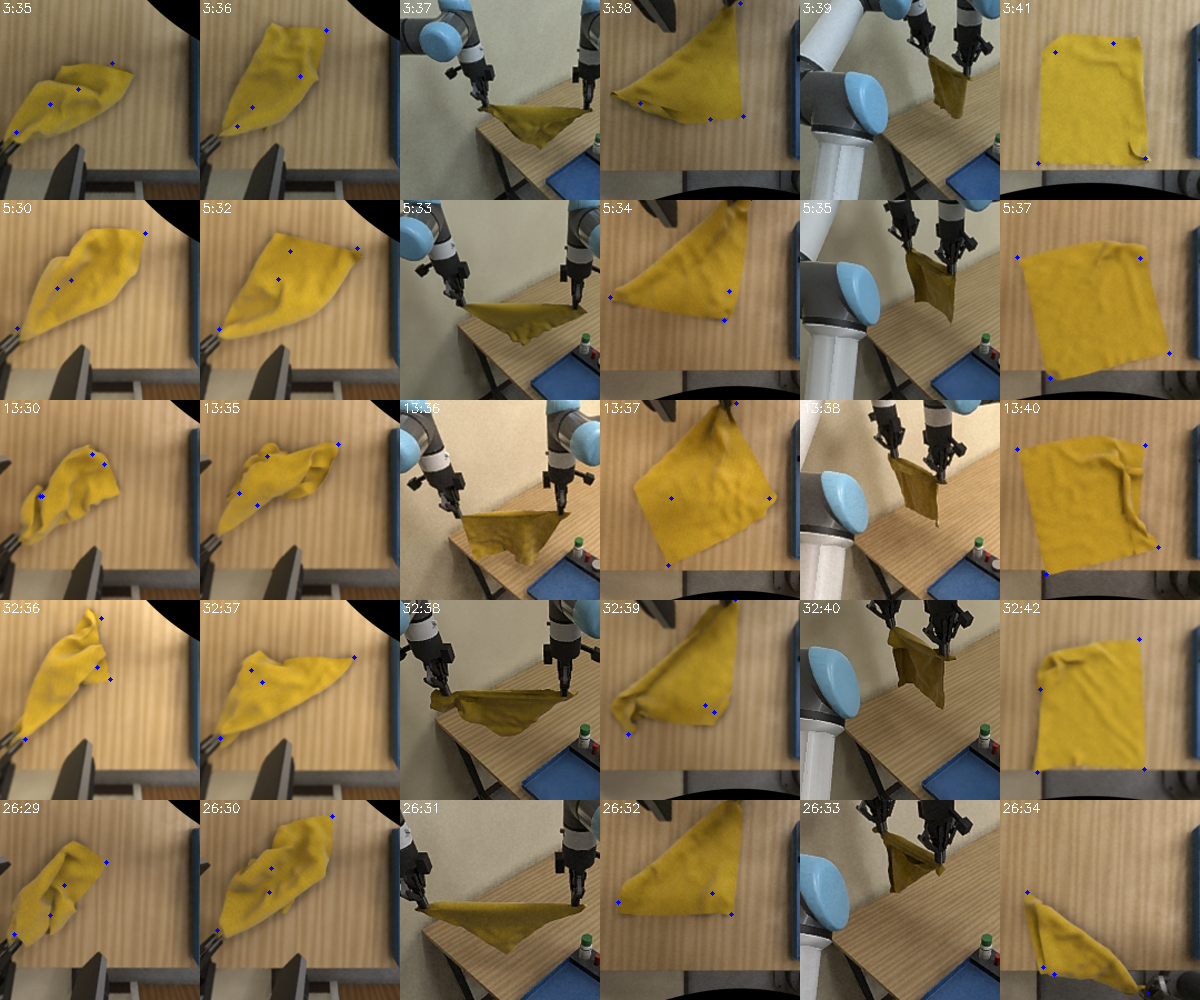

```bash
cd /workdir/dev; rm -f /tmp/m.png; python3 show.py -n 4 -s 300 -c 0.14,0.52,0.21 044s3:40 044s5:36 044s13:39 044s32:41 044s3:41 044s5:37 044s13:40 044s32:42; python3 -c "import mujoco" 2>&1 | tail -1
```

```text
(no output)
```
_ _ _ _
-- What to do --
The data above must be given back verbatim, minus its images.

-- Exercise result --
```bash
cd /workdir/dev; rm -f /tmp/m.png; python3 show.py -n 4 -s 300 -c 0.14,0.52,0.21 044s3:40 044s5:36 044s13:39 044s32:41 044s3:41 044s5:37 044s13:40 044s32:42; python3 -c "import mujoco" 2>&1 | tail -1
```

```text
(no output)
```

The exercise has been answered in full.